Here, our server is running at 0.0.0.0 and port 1337. In the fetch property, we are upgrading the connection from HTTP to WebSockets. Also, we are adding additional data to the socket context: the socket id (whose value is a random UUID) and the date and time of socket connection establishment. This data is available anywhere in the socket instance. We can also handle request validation and auth handling in this function.

It's Showtime

Let's start our API server with the following command in the project root:

bun src/index.ts

Now, let us check out our server in action. Open Postman/Insomnia or any of your favourite API testing clients and open a websocket connection to

ws://0.0.0.0:1337.

Voilà! We have established a websocket connection to our server.

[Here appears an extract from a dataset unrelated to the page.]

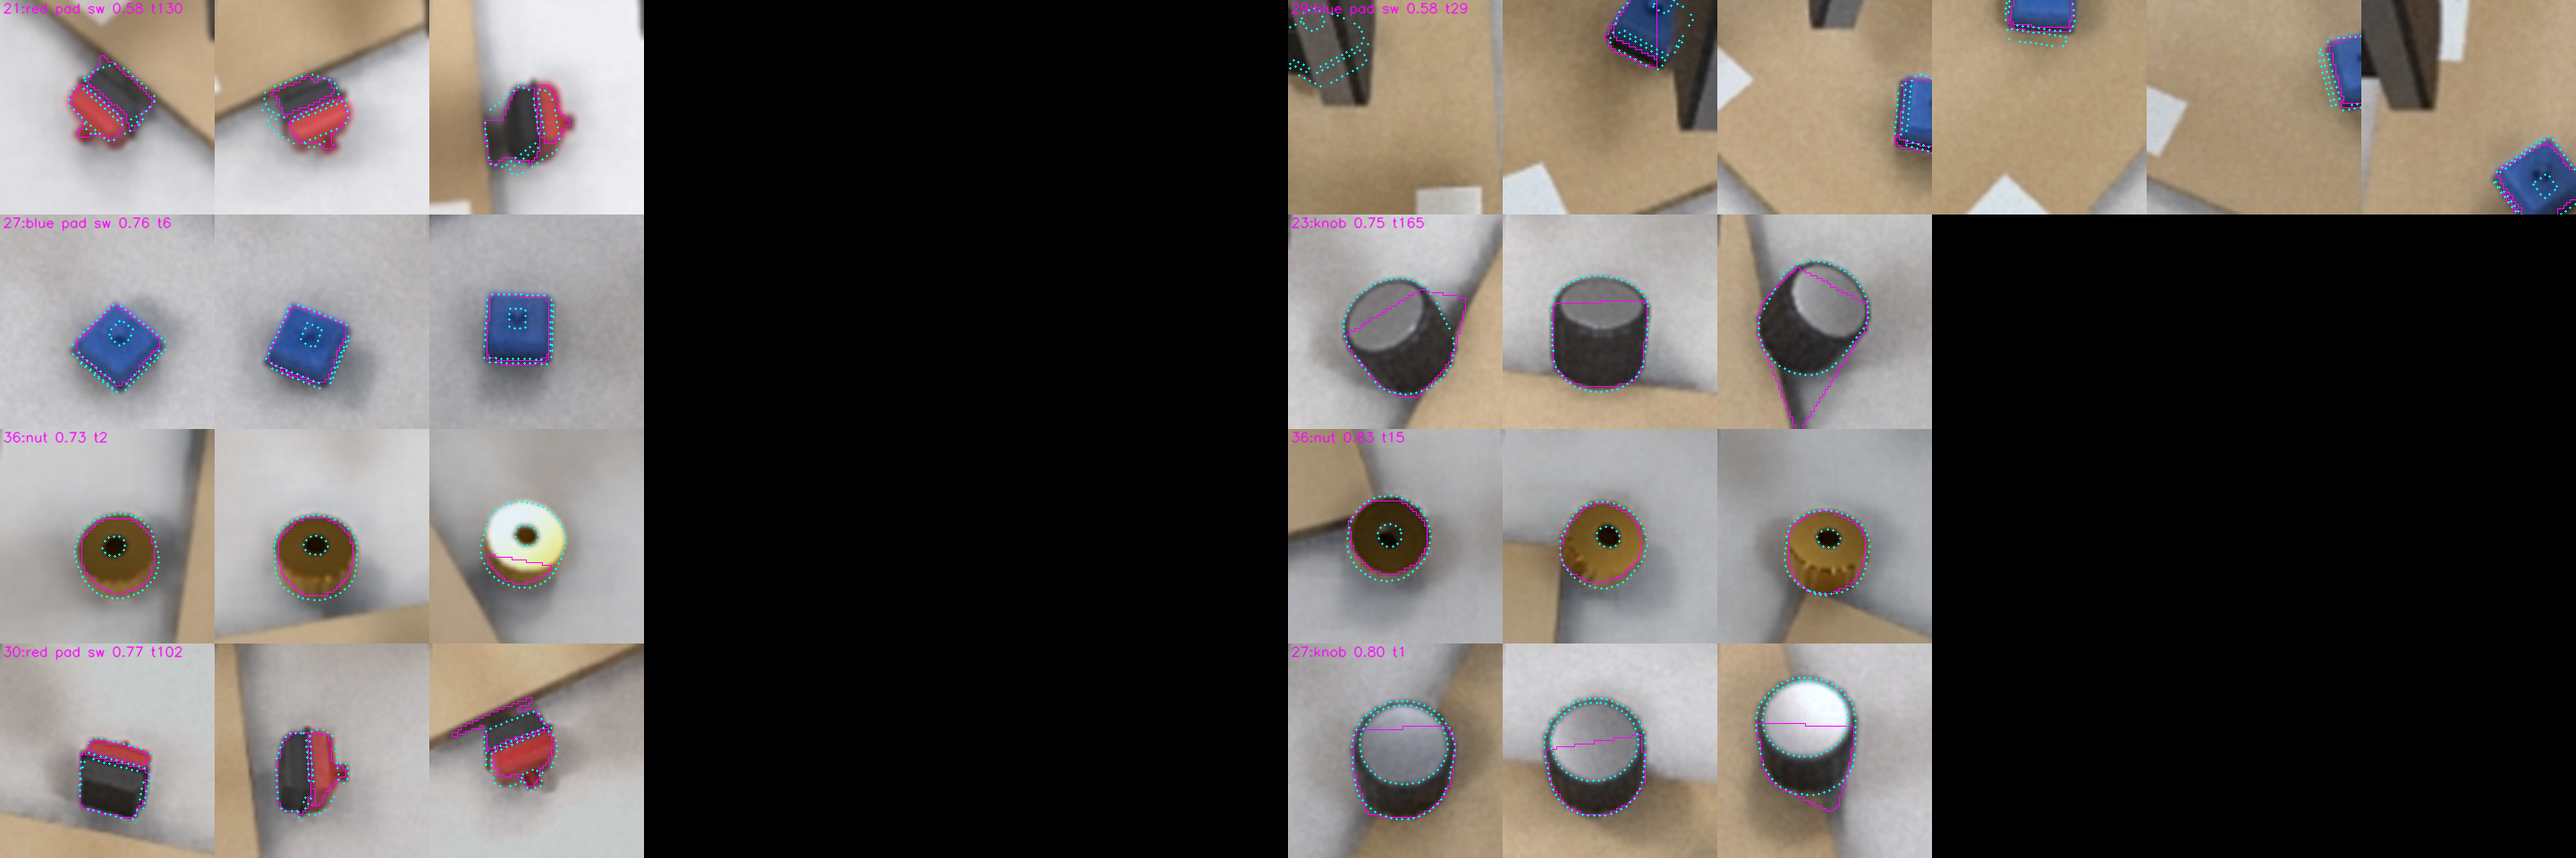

Connected to Websocket Server

Now let's connect to the channel "channel1". Let's send the following JSON data

{
  "type": "subscribe",
  "channel": "channel1"
}

Message to subscribe to "channel1"

We can see that we are subscribed to "channel1".

Subscribing to "channel1"

Now let us try sending messages to "channel1". Send the following JSON

{
  "type": "publish",
  "channel": "channel1",
  "message": "Hello channel1"
}

JSON to send message to "channel1"

Just as we hit send, we will receive the message from channel1 that we have subscribed to.

Sent message received from "channel1"

Conclusion

We learnt how to implement a pub/sub websocket server in Bun. Since Bun is still in its early stages, there is much more to learn. We shall cover them in future blogs.